Many Blessings today!
Mackenzie
on May 9th, 2011
@ 3:02 PM:
Michelle, in her blog post, Summer did not say that your mother said things to the children. Everything Summer said, she stated was said to her. That YOUR MOTHER told her she would never see her children again. She said that YOUR MOTHER told her no one loves her. She said that YOUR MOTHER told her she should die. That she should kill herself. I do not care what
the other side” is. A person that says such things gets NO respect in my book. YOUR MOTHER is a horrible person for saying those things.You just don’t get to say those things and still be a good person. You just don’t. Did she allow Summer to speak to the kids AS PER THE LEGALLY BINDING document? Is she allowing Summer her visitation as per that document? She can’t be as she told Summer that she’d never see the kids again. Anything else is worth fuck all to me.
Paris
on May 9th, 2011
@ 7:31 PM:
I’m confused! What happened for your children to be taken away from you? What is going on?
Holly
on May 10th, 2011
@ 1:10 PM:
Dear Summer,
I only recently came across your blog through another friend of mine who mentioned one of your posts. I honestly wanted to reach out to you and encourage you but truthfully am wading through some of my own muck right now and have had a hard time doing anything but just surviving myself.

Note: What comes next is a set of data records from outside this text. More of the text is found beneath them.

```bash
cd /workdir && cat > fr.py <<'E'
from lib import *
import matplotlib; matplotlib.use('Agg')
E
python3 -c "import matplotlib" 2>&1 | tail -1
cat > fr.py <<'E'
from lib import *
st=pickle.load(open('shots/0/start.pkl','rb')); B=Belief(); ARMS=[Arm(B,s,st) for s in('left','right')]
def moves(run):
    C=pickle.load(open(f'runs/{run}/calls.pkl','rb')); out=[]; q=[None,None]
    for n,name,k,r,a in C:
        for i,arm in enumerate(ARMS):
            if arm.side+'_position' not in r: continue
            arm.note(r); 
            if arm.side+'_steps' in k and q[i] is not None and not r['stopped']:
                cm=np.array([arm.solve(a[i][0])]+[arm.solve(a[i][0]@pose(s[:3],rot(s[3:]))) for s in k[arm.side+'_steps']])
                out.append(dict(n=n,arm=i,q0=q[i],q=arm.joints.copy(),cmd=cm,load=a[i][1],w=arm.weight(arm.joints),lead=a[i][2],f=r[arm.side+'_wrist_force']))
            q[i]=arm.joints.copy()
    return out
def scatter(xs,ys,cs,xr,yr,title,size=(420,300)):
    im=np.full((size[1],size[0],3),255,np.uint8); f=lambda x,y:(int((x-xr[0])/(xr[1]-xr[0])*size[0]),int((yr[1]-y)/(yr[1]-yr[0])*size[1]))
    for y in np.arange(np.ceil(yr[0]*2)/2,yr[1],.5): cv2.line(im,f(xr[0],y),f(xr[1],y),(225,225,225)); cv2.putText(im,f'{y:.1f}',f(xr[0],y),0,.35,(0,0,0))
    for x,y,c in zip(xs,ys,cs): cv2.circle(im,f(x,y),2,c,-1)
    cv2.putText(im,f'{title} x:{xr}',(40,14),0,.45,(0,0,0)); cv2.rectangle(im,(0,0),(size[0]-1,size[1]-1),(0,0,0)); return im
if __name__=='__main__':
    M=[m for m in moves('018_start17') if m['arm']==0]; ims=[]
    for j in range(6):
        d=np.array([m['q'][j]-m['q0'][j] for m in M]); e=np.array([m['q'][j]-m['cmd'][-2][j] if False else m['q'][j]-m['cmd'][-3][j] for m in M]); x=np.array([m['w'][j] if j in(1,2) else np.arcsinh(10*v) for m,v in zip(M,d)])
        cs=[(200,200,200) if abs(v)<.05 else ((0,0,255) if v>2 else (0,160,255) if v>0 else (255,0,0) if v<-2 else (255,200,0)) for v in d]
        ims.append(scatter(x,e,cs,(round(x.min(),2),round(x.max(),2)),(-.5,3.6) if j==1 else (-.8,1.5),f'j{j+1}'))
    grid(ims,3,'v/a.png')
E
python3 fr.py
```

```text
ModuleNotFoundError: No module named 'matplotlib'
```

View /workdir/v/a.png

I can’t imagine anyone speaking to another person in the way you described your ex’s mother speaking to you. However I am learning more and more how very sheltered I have been. There are worlds out there that have never directly touched me and I am shocked to find they exist. Just found out last night that child trafficking is a huge problem right here in my own town. SHOCKED! anyway, my heart goes out to you as you bravely share your journey online and battle bipolar, labels, rejection and overcome, minute by minute. It is a fight worth fighting because the reward is so great. There is much at stake.
Have you ever read the book Redeeming Love, by Francine Rivers? It is a fictional account based on the book of Hosea in the Old Testament.
Hosea was a prophet and the Lord told him to take a prostitute as his wife. Pretty shocking stuff. This book literally had me weeping. I too am the prostitute in SO MANY ways. I highly recommend it if you’ve never read it. It will likely make you cry, but it isn’t a sad, depressed cry, but an oh my goodness could God really and truly love me like that, in a sacrificial way despite all I have done kind of way!
Blessings,
Holly
Lisa
on May 10th, 2011
@ 3:57 PM:
Eventually the kids will figure out what kind of a person their paternal grandmother is, unfortunately that doesn’t help you now. You are the children’s mother and that relationship should be supported by anyone that cares about those kids. Hang in there, there are plenty who do care! Thinking of you and wishing you better times to come.
Denise
on May 13th, 2011
@ 9:15 AM:
Summer
I had a rather out there thought, may or may not help but worth checking into I think. Child services may be able to help with getting therapy, housing & whatever other services you may need in order to be in OK. I’m not suggesting filing a false report & I’m not sure if they will offer any services without an actual report- but their job is to provide services to families, if nothing else they can probably point you to programs you haven’t found on your own.
Best of luck honey & to hell with your XMIL, she’s a horrible person & you’re not.